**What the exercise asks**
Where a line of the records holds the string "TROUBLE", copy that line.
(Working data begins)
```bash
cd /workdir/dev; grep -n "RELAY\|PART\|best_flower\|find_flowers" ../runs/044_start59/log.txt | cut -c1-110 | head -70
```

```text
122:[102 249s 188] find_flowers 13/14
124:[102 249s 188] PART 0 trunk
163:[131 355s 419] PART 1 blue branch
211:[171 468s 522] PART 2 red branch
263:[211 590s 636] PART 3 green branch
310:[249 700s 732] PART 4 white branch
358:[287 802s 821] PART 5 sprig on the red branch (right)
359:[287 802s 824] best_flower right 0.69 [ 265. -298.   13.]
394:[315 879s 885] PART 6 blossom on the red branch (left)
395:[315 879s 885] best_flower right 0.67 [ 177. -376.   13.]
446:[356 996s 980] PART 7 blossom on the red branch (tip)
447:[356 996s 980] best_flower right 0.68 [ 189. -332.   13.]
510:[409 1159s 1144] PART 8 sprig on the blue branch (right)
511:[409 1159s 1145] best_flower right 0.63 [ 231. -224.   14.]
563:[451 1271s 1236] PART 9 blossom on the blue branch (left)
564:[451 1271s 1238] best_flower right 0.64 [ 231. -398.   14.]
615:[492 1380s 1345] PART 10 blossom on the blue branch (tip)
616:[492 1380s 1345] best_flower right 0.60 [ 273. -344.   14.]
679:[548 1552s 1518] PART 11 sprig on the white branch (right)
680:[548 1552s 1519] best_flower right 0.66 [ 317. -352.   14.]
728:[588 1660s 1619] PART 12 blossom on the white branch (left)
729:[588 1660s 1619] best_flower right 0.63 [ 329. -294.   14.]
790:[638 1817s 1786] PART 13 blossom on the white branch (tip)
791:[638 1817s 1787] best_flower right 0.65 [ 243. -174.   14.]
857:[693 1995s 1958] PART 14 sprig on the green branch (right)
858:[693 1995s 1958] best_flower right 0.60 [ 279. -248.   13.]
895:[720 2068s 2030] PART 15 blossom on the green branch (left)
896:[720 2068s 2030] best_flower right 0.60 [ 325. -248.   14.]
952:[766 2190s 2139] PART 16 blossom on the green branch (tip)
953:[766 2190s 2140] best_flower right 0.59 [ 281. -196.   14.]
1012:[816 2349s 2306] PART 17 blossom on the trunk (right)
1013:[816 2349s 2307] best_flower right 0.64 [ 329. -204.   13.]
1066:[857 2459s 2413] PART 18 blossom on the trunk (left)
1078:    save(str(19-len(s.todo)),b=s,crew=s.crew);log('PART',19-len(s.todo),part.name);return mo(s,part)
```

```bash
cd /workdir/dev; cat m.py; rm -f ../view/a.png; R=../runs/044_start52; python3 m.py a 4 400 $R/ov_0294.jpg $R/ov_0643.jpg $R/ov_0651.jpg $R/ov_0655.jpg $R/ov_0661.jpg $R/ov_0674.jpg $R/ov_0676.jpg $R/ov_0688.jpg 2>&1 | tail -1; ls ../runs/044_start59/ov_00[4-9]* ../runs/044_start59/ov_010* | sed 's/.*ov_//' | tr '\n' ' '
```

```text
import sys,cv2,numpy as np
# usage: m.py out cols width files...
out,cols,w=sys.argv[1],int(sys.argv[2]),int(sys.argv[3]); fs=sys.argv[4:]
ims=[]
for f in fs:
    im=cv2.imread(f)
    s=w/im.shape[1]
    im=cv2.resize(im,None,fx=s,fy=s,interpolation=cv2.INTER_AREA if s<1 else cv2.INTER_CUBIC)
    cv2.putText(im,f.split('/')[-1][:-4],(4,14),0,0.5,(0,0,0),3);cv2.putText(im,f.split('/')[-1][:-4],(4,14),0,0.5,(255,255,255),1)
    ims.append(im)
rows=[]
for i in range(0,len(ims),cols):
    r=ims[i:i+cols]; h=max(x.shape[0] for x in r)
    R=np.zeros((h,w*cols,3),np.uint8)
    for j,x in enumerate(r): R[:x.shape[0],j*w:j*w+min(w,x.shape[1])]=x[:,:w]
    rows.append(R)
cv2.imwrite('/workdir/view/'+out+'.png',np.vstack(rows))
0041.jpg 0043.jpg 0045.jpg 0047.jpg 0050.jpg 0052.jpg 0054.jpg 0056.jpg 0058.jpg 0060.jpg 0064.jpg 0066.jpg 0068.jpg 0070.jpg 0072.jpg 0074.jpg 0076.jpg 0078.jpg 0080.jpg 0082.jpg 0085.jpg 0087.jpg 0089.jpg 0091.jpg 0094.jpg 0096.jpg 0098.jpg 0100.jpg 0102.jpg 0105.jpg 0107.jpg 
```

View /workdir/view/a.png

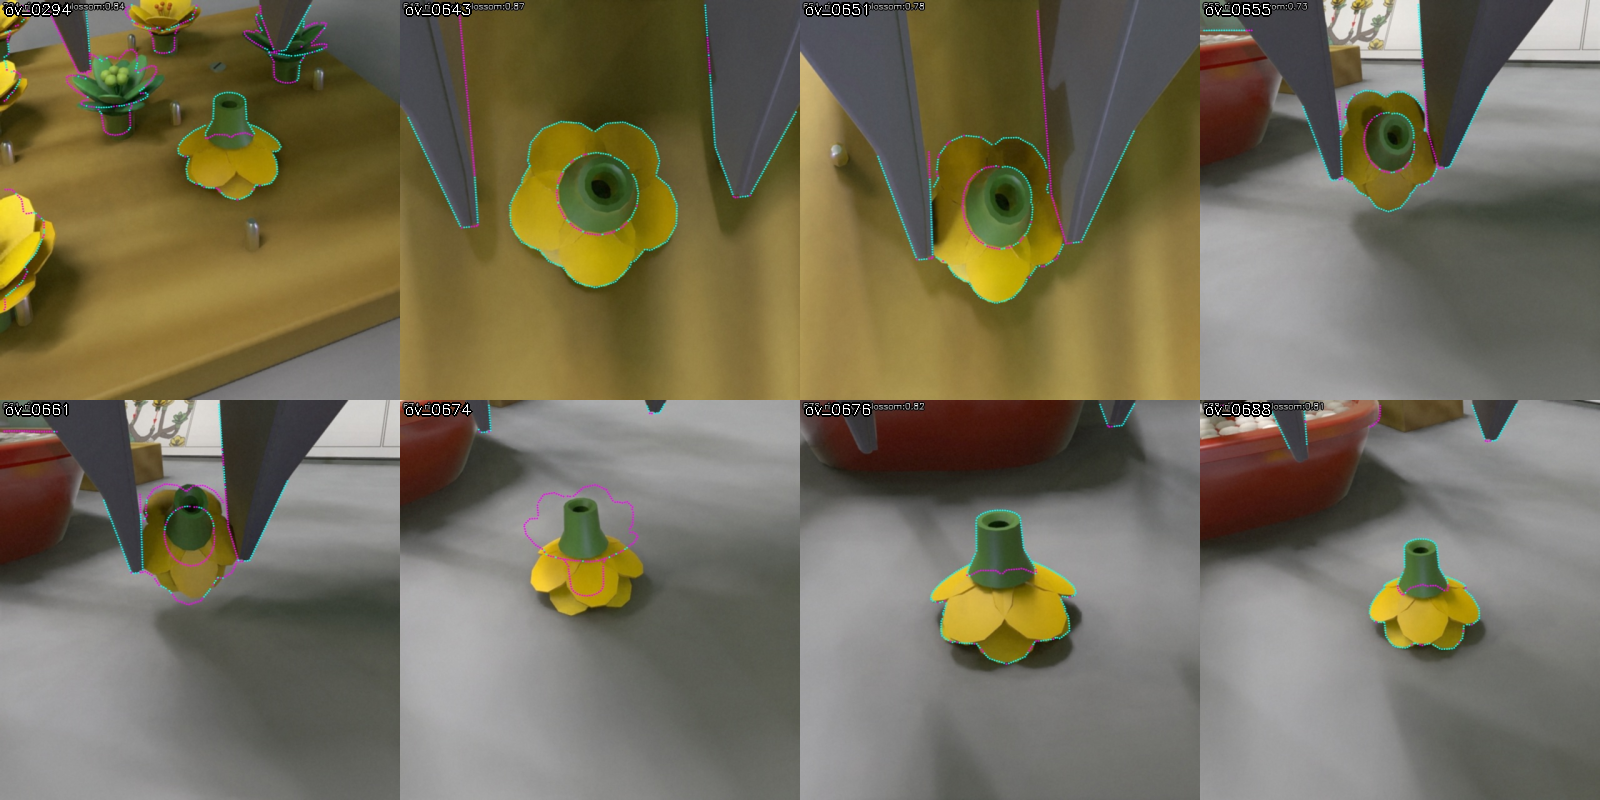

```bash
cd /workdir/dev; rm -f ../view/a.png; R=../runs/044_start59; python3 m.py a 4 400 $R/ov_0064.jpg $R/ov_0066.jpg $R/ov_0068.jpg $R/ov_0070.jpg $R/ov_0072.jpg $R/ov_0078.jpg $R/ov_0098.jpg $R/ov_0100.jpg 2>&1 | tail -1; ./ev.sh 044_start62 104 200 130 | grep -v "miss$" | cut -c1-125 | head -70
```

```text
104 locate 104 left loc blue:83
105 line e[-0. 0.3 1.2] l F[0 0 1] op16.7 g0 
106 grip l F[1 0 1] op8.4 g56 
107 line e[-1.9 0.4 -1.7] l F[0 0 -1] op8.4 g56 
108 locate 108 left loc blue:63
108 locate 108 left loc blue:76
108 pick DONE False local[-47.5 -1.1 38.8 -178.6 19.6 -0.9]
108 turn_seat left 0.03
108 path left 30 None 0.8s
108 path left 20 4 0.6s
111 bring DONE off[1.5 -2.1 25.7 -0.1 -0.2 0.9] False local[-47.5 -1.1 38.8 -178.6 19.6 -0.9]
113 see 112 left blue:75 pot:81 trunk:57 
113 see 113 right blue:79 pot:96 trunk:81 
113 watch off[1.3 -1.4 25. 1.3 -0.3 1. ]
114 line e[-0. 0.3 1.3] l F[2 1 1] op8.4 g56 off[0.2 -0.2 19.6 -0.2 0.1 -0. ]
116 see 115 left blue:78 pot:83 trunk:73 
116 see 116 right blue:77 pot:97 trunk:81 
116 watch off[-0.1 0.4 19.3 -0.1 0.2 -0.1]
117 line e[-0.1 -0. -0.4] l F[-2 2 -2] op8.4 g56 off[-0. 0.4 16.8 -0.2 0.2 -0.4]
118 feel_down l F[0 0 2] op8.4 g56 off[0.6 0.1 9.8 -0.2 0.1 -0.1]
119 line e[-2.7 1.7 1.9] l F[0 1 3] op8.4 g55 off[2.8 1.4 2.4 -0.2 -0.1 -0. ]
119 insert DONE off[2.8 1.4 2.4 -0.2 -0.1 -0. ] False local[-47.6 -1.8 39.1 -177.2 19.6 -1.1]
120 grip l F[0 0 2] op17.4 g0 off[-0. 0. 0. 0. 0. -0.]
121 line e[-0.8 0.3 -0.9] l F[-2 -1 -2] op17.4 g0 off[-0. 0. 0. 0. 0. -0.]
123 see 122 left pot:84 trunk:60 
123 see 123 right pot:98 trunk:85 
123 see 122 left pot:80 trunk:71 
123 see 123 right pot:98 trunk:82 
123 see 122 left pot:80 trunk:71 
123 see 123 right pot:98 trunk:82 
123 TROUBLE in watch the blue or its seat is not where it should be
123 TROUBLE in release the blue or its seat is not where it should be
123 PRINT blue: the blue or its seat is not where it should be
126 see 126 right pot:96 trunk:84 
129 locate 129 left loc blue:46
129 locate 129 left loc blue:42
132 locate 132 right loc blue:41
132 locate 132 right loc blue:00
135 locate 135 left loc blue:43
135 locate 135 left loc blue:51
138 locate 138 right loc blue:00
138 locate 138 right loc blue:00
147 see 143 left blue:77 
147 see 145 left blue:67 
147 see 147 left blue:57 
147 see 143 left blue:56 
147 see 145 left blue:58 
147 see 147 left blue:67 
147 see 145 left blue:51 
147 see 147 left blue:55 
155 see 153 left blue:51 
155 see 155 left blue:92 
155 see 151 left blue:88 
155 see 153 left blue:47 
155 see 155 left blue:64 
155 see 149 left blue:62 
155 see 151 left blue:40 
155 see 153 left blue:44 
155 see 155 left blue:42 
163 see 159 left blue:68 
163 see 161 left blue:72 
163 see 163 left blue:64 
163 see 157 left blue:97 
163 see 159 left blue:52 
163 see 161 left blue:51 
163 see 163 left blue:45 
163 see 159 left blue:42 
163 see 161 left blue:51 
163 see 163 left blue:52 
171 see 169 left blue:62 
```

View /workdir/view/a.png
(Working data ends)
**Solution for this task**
123 TROUBLE in watch the blue or its seat is not where it should be
123 TROUBLE in release the blue or its seat is not where it should be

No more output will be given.